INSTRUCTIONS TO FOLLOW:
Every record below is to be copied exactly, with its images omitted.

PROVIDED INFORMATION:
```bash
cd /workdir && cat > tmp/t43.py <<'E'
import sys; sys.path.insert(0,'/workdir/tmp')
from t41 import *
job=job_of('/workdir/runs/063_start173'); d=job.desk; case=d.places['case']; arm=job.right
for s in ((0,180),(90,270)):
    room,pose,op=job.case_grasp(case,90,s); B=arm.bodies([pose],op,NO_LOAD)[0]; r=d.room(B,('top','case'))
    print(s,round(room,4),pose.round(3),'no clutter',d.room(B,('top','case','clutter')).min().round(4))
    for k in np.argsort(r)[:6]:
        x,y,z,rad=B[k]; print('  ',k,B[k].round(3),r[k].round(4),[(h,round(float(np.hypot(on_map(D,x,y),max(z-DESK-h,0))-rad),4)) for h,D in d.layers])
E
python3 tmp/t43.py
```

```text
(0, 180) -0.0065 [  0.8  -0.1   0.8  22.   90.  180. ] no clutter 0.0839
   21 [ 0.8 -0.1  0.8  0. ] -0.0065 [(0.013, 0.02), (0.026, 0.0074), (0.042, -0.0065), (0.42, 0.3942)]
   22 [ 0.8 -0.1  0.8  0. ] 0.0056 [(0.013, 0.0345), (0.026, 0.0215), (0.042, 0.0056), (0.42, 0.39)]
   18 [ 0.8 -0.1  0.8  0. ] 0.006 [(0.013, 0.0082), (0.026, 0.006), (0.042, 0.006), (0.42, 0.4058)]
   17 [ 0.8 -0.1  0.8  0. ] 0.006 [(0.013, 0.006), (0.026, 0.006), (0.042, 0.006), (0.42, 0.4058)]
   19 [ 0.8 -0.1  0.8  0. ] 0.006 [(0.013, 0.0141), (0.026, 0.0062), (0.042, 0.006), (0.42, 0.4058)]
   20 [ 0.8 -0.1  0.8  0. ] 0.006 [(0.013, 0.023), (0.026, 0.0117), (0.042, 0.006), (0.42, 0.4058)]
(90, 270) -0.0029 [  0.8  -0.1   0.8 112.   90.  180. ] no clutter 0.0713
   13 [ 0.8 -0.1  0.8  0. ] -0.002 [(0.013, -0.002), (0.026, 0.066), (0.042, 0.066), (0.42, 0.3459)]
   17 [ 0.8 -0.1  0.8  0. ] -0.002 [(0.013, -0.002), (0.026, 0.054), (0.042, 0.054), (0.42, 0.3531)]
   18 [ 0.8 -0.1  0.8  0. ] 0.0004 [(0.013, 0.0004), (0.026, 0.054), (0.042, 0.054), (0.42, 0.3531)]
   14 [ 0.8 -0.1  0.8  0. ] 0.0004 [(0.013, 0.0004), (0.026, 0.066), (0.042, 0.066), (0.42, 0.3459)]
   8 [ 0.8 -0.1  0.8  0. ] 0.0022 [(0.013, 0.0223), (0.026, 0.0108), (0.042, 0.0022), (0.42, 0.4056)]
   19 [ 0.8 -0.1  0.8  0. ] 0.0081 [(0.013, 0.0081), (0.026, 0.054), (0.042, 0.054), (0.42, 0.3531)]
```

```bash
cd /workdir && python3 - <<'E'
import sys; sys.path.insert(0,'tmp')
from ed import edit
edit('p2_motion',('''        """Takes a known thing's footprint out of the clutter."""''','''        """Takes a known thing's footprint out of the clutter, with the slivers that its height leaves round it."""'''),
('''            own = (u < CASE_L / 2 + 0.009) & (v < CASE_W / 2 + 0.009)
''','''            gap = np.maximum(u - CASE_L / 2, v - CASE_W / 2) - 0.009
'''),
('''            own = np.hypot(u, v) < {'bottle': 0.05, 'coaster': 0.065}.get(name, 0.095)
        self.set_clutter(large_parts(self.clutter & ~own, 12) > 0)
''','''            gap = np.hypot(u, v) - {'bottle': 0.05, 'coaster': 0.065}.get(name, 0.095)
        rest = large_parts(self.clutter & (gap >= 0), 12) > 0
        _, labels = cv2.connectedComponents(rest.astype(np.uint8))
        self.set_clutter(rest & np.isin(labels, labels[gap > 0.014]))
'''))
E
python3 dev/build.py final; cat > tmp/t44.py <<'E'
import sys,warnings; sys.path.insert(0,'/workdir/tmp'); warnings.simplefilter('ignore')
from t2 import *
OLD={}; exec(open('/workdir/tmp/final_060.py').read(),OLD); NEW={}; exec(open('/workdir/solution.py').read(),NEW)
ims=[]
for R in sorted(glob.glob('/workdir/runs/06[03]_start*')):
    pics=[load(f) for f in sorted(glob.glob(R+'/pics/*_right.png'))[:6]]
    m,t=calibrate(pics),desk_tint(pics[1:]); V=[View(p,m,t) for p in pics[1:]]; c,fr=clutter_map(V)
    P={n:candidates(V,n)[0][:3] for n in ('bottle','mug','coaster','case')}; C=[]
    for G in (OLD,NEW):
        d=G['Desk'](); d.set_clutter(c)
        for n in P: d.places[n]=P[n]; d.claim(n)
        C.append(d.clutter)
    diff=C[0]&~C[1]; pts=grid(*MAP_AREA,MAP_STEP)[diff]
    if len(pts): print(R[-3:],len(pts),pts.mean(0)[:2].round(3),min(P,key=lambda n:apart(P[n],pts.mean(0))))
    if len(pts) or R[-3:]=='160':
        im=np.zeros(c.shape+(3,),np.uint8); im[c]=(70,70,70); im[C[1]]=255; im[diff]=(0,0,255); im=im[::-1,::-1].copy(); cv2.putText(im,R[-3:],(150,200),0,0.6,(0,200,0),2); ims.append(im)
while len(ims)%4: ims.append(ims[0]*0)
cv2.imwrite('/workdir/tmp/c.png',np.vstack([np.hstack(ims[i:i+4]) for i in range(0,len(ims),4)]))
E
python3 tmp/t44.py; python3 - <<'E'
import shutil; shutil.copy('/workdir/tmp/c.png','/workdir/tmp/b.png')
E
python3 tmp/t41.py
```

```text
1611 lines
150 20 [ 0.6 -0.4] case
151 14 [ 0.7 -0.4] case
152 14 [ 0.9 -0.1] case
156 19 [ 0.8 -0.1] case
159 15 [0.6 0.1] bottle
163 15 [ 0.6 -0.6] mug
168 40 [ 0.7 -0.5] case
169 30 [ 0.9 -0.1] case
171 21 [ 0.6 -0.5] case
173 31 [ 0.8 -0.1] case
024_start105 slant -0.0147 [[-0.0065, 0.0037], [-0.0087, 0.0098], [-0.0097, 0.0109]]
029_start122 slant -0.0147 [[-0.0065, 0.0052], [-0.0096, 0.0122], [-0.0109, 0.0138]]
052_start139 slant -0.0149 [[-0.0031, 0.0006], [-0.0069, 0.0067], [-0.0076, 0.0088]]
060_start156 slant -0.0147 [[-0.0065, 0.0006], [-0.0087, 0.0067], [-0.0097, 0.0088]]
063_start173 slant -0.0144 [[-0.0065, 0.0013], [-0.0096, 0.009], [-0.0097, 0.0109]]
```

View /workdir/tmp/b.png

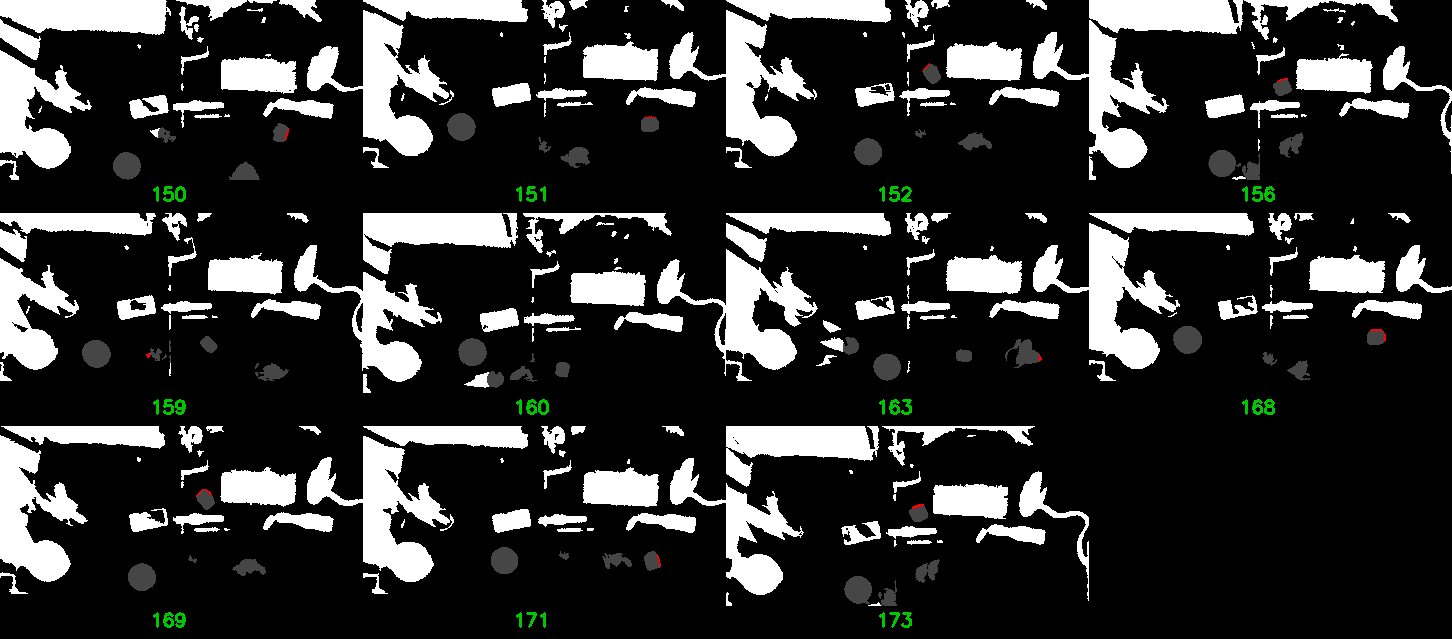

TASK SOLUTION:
```bash
cd /workdir && cat > tmp/t43.py <<'E'
import sys; sys.path.insert(0,'/workdir/tmp')
from t41 import *
job=job_of('/workdir/runs/063_start173'); d=job.desk; case=d.places['case']; arm=job.right
for s in ((0,180),(90,270)):
    room,pose,op=job.case_grasp(case,90,s); B=arm.bodies([pose],op,NO_LOAD)[0]; r=d.room(B,('top','case'))
    print(s,round(room,4),pose.round(3),'no clutter',d.room(B,('top','case','clutter')).min().round(4))
    for k in np.argsort(r)[:6]:
        x,y,z,rad=B[k]; print('  ',k,B[k].round(3),r[k].round(4),[(h,round(float(np.hypot(on_map(D,x,y),max(z-DESK-h,0))-rad),4)) for h,D in d.layers])
E
python3 tmp/t43.py
```

```text
(0, 180) -0.0065 [  0.8  -0.1   0.8  22.   90.  180. ] no clutter 0.0839
   21 [ 0.8 -0.1  0.8  0. ] -0.0065 [(0.013, 0.02), (0.026, 0.0074), (0.042, -0.0065), (0.42, 0.3942)]
   22 [ 0.8 -0.1  0.8  0. ] 0.0056 [(0.013, 0.0345), (0.026, 0.0215), (0.042, 0.0056), (0.42, 0.39)]
   18 [ 0.8 -0.1  0.8  0. ] 0.006 [(0.013, 0.0082), (0.026, 0.006), (0.042, 0.006), (0.42, 0.4058)]
   17 [ 0.8 -0.1  0.8  0. ] 0.006 [(0.013, 0.006), (0.026, 0.006), (0.042, 0.006), (0.42, 0.4058)]
   19 [ 0.8 -0.1  0.8  0. ] 0.006 [(0.013, 0.0141), (0.026, 0.0062), (0.042, 0.006), (0.42, 0.4058)]
   20 [ 0.8 -0.1  0.8  0. ] 0.006 [(0.013, 0.023), (0.026, 0.0117), (0.042, 0.006), (0.42, 0.4058)]
(90, 270) -0.0029 [  0.8  -0.1   0.8 112.   90.  180. ] no clutter 0.0713
   13 [ 0.8 -0.1  0.8  0. ] -0.002 [(0.013, -0.002), (0.026, 0.066), (0.042, 0.066), (0.42, 0.3459)]
   17 [ 0.8 -0.1  0.8  0. ] -0.002 [(0.013, -0.002), (0.026, 0.054), (0.042, 0.054), (0.42, 0.3531)]
   18 [ 0.8 -0.1  0.8  0. ] 0.0004 [(0.013, 0.0004), (0.026, 0.054), (0.042, 0.054), (0.42, 0.3531)]
   14 [ 0.8 -0.1  0.8  0. ] 0.0004 [(0.013, 0.0004), (0.026, 0.066), (0.042, 0.066), (0.42, 0.3459)]
   8 [ 0.8 -0.1  0.8  0. ] 0.0022 [(0.013, 0.0223), (0.026, 0.0108), (0.042, 0.0022), (0.42, 0.4056)]
   19 [ 0.8 -0.1  0.8  0. ] 0.0081 [(0.013, 0.0081), (0.026, 0.054), (0.042, 0.054), (0.42, 0.3531)]
```

```bash
cd /workdir && python3 - <<'E'
import sys; sys.path.insert(0,'tmp')
from ed import edit
edit('p2_motion',('''        """Takes a known thing's footprint out of the clutter."""''','''        """Takes a known thing's footprint out of the clutter, with the slivers that its height leaves round it."""'''),
('''            own = (u < CASE_L / 2 + 0.009) & (v < CASE_W / 2 + 0.009)
''','''            gap = np.maximum(u - CASE_L / 2, v - CASE_W / 2) - 0.009
'''),
('''            own = np.hypot(u, v) < {'bottle': 0.05, 'coaster': 0.065}.get(name, 0.095)
        self.set_clutter(large_parts(self.clutter & ~own, 12) > 0)
''','''            gap = np.hypot(u, v) - {'bottle': 0.05, 'coaster': 0.065}.get(name, 0.095)
        rest = large_parts(self.clutter & (gap >= 0), 12) > 0
        _, labels = cv2.connectedComponents(rest.astype(np.uint8))
        self.set_clutter(rest & np.isin(labels, labels[gap > 0.014]))
'''))
E
python3 dev/build.py final; cat > tmp/t44.py <<'E'
import sys,warnings; sys.path.insert(0,'/workdir/tmp'); warnings.simplefilter('ignore')
from t2 import *
OLD={}; exec(open('/workdir/tmp/final_060.py').read(),OLD); NEW={}; exec(open('/workdir/solution.py').read(),NEW)
ims=[]
for R in sorted(glob.glob('/workdir/runs/06[03]_start*')):
    pics=[load(f) for f in sorted(glob.glob(R+'/pics/*_right.png'))[:6]]
    m,t=calibrate(pics),desk_tint(pics[1:]); V=[View(p,m,t) for p in pics[1:]]; c,fr=clutter_map(V)
    P={n:candidates(V,n)[0][:3] for n in ('bottle','mug','coaster','case')}; C=[]
    for G in (OLD,NEW):
        d=G['Desk'](); d.set_clutter(c)
        for n in P: d.places[n]=P[n]; d.claim(n)
        C.append(d.clutter)
    diff=C[0]&~C[1]; pts=grid(*MAP_AREA,MAP_STEP)[diff]
    if len(pts): print(R[-3:],len(pts),pts.mean(0)[:2].round(3),min(P,key=lambda n:apart(P[n],pts.mean(0))))
    if len(pts) or R[-3:]=='160':
        im=np.zeros(c.shape+(3,),np.uint8); im[c]=(70,70,70); im[C[1]]=255; im[diff]=(0,0,255); im=im[::-1,::-1].copy(); cv2.putText(im,R[-3:],(150,200),0,0.6,(0,200,0),2); ims.append(im)
while len(ims)%4: ims.append(ims[0]*0)
cv2.imwrite('/workdir/tmp/c.png',np.vstack([np.hstack(ims[i:i+4]) for i in range(0,len(ims),4)]))
E
python3 tmp/t44.py; python3 - <<'E'
import shutil; shutil.copy('/workdir/tmp/c.png','/workdir/tmp/b.png')
E
python3 tmp/t41.py
```

```text
1611 lines
150 20 [ 0.6 -0.4] case
151 14 [ 0.7 -0.4] case
152 14 [ 0.9 -0.1] case
156 19 [ 0.8 -0.1] case
159 15 [0.6 0.1] bottle
163 15 [ 0.6 -0.6] mug
168 40 [ 0.7 -0.5] case
169 30 [ 0.9 -0.1] case
171 21 [ 0.6 -0.5] case
173 31 [ 0.8 -0.1] case
024_start105 slant -0.0147 [[-0.0065, 0.0037], [-0.0087, 0.0098], [-0.0097, 0.0109]]
029_start122 slant -0.0147 [[-0.0065, 0.0052], [-0.0096, 0.0122], [-0.0109, 0.0138]]
052_start139 slant -0.0149 [[-0.0031, 0.0006], [-0.0069, 0.0067], [-0.0076, 0.0088]]
060_start156 slant -0.0147 [[-0.0065, 0.0006], [-0.0087, 0.0067], [-0.0097, 0.0088]]
063_start173 slant -0.0144 [[-0.0065, 0.0013], [-0.0096, 0.009], [-0.0097, 0.0109]]
```

View /workdir/tmp/b.png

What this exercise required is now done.